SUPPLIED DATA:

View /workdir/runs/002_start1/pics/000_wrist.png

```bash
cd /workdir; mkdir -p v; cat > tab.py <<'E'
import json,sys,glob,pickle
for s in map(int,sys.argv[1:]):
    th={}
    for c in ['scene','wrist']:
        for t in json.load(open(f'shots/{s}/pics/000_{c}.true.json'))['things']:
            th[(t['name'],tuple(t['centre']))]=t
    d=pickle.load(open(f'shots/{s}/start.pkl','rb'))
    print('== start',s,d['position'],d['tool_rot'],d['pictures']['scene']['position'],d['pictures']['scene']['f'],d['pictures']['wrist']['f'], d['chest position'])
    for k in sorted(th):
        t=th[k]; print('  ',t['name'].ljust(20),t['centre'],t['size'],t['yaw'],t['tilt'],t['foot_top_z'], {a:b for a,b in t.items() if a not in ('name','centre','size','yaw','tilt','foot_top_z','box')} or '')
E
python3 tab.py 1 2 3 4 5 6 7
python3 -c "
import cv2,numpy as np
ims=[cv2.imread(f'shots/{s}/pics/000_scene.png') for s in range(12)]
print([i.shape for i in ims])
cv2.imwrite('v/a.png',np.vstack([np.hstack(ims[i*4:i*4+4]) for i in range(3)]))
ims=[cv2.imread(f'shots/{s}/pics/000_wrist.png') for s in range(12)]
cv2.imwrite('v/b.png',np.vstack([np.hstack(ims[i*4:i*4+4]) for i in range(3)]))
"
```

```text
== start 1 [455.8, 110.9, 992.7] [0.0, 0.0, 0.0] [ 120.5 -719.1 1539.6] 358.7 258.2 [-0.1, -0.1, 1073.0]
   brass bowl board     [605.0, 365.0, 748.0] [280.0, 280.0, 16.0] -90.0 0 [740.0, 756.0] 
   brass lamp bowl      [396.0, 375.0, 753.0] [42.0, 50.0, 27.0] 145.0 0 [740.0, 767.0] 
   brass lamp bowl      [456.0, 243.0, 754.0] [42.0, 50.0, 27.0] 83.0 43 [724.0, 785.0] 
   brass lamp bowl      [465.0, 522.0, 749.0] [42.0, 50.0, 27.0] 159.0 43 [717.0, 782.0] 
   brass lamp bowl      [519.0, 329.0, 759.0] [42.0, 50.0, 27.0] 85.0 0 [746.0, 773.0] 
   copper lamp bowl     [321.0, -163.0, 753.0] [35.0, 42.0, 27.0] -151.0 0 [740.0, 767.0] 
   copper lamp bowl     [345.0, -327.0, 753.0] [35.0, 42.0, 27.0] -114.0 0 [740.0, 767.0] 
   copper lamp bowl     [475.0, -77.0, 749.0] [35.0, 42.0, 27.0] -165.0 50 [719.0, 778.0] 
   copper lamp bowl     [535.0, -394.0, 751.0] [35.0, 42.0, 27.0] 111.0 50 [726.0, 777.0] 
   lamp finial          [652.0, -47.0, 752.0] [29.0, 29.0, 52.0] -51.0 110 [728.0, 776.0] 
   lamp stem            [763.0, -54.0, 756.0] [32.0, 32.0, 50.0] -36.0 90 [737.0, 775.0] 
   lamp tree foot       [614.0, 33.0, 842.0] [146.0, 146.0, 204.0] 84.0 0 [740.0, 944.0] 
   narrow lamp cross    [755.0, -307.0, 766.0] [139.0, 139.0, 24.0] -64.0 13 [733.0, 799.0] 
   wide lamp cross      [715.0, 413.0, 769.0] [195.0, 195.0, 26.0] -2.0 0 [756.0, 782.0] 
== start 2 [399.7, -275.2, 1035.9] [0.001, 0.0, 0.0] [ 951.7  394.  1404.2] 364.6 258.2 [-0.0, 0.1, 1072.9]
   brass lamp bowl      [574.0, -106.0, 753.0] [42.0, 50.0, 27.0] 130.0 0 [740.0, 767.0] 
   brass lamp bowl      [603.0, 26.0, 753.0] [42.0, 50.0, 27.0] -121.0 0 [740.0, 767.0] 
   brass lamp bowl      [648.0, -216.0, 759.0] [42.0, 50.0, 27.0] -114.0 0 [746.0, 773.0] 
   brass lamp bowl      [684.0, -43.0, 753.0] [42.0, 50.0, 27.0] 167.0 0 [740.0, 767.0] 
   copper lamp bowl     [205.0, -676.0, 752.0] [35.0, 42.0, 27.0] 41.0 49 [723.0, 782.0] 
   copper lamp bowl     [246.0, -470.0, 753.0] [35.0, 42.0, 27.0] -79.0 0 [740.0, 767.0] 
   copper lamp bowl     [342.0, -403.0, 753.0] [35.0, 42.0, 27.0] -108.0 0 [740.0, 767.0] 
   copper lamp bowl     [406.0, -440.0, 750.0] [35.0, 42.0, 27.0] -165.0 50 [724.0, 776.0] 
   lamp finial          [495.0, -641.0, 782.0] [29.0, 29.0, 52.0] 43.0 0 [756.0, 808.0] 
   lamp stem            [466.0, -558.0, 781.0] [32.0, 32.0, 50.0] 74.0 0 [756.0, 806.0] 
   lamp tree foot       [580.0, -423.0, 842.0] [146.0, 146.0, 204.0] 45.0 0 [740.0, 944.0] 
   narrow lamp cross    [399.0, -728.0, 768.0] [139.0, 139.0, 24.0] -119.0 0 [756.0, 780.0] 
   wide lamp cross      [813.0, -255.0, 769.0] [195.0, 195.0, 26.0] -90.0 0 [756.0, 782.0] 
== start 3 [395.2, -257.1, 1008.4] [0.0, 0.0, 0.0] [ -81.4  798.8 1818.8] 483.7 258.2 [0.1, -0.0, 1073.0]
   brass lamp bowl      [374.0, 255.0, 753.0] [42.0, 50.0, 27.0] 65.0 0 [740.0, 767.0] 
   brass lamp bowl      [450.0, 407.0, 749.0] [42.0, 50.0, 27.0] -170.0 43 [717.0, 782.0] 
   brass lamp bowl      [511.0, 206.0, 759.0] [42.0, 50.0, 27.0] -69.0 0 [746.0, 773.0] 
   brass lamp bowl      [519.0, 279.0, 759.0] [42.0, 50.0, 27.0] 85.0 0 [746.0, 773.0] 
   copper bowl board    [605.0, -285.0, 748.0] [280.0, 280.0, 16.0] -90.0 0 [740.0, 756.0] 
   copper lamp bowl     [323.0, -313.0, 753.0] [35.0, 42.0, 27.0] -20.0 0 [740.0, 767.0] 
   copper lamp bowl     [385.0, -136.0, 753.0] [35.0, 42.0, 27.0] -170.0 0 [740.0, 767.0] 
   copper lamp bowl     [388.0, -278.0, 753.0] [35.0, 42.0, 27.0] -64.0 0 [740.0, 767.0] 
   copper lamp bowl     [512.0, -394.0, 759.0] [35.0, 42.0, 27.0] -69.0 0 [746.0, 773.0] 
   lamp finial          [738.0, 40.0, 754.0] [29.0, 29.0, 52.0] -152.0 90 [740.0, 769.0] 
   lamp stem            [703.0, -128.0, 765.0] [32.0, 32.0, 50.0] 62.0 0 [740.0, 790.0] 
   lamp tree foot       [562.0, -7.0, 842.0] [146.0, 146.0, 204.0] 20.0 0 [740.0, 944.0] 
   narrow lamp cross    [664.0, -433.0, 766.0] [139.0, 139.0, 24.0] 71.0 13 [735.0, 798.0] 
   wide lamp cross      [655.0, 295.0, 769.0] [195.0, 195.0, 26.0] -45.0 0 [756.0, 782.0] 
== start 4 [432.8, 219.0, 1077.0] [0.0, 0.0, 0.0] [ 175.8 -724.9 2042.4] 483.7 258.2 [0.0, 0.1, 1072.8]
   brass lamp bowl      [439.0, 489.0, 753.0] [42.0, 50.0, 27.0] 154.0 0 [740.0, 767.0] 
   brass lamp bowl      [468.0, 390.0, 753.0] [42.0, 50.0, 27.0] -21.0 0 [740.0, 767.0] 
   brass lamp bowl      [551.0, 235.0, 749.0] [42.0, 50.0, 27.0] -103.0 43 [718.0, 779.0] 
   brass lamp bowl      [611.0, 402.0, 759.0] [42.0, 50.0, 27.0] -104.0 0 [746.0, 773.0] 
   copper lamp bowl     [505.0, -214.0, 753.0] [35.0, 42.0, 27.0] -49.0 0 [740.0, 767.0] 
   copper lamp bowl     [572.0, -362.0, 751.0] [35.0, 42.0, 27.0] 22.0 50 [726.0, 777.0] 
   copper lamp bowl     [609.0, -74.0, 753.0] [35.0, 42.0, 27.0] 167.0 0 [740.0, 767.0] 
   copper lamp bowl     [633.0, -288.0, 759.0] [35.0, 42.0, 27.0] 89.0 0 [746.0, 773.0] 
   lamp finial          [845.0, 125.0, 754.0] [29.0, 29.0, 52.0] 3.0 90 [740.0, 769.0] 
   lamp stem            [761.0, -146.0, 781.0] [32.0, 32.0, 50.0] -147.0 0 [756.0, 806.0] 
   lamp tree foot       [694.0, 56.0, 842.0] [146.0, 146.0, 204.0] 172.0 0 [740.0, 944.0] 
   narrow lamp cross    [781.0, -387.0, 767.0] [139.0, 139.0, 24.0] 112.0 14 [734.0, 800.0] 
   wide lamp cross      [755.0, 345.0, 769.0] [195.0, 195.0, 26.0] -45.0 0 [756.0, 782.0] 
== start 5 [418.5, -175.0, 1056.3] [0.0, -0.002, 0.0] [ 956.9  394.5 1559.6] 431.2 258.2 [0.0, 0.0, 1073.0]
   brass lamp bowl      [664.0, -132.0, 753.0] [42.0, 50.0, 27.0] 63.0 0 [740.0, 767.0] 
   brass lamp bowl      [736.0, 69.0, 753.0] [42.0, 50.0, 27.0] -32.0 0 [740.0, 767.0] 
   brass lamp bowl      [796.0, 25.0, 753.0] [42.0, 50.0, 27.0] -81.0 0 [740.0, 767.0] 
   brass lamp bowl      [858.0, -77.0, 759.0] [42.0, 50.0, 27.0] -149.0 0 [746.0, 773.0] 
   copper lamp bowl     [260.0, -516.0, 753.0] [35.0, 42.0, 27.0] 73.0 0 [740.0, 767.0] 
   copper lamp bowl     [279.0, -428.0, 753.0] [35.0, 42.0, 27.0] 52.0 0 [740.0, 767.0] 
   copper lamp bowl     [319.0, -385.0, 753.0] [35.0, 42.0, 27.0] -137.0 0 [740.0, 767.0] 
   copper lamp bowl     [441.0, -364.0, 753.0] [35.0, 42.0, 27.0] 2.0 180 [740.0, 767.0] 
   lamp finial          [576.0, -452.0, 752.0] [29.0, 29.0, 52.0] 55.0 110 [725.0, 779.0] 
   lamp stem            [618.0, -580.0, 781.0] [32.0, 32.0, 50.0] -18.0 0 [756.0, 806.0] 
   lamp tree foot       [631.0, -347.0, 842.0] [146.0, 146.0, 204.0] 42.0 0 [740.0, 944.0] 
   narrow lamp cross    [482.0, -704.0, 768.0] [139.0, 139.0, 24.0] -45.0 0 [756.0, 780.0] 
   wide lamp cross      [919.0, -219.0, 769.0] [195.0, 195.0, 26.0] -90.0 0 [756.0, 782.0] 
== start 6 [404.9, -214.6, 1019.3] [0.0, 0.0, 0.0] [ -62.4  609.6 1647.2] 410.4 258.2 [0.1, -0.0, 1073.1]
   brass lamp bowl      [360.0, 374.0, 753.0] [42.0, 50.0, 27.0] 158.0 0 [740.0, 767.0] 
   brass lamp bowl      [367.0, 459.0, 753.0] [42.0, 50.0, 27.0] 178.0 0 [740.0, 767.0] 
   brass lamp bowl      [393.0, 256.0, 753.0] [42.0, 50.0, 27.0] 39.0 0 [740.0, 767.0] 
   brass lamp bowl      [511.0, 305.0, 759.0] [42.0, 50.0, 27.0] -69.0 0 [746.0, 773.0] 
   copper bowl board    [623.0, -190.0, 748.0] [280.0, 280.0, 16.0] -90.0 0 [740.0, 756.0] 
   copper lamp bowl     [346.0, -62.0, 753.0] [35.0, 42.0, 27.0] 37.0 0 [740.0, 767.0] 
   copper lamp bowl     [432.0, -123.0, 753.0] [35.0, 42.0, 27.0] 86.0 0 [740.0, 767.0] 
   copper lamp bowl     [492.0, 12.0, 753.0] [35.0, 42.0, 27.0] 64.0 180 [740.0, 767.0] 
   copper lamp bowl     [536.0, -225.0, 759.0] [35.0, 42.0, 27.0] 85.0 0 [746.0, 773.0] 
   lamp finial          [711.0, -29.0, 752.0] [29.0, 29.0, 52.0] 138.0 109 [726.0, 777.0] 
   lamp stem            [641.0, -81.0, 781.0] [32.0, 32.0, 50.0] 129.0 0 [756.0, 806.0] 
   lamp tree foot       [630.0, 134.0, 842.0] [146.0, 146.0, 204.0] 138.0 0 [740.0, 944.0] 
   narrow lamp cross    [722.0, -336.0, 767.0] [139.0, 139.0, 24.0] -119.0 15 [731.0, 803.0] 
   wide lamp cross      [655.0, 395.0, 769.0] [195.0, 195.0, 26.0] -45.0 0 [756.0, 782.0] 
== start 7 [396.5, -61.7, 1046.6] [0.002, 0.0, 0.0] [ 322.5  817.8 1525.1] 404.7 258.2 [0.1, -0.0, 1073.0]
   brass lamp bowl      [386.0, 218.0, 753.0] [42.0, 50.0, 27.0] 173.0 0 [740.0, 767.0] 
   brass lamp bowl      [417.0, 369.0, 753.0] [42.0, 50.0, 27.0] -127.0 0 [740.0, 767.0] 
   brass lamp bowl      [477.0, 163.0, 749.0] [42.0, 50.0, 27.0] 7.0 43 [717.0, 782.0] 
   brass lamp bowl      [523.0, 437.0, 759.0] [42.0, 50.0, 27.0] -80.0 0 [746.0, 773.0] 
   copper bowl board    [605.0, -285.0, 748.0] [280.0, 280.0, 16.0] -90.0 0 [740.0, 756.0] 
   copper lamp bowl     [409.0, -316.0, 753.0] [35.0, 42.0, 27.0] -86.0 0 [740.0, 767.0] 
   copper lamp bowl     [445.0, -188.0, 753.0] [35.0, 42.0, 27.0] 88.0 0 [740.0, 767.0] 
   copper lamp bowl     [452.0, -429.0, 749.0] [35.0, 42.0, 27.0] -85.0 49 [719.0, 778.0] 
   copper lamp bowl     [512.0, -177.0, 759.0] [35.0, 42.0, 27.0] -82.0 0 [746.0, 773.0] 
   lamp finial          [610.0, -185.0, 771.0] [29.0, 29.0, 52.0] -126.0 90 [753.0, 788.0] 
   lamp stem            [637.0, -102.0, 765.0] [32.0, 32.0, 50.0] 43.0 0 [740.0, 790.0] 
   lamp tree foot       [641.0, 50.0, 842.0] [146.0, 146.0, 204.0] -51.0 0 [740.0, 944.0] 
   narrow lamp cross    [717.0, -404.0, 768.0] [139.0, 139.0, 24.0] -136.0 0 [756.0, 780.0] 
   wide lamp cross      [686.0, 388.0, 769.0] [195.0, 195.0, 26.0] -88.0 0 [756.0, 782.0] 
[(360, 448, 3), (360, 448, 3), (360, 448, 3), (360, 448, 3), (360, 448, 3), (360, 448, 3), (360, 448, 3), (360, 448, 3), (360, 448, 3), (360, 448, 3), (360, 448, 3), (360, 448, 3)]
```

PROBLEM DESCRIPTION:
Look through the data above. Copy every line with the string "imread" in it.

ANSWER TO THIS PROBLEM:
ims=[cv2.imread(f'shots/{s}/pics/000_scene.png') for s in range(12)]
ims=[cv2.imread(f'shots/{s}/pics/000_wrist.png') for s in range(12)]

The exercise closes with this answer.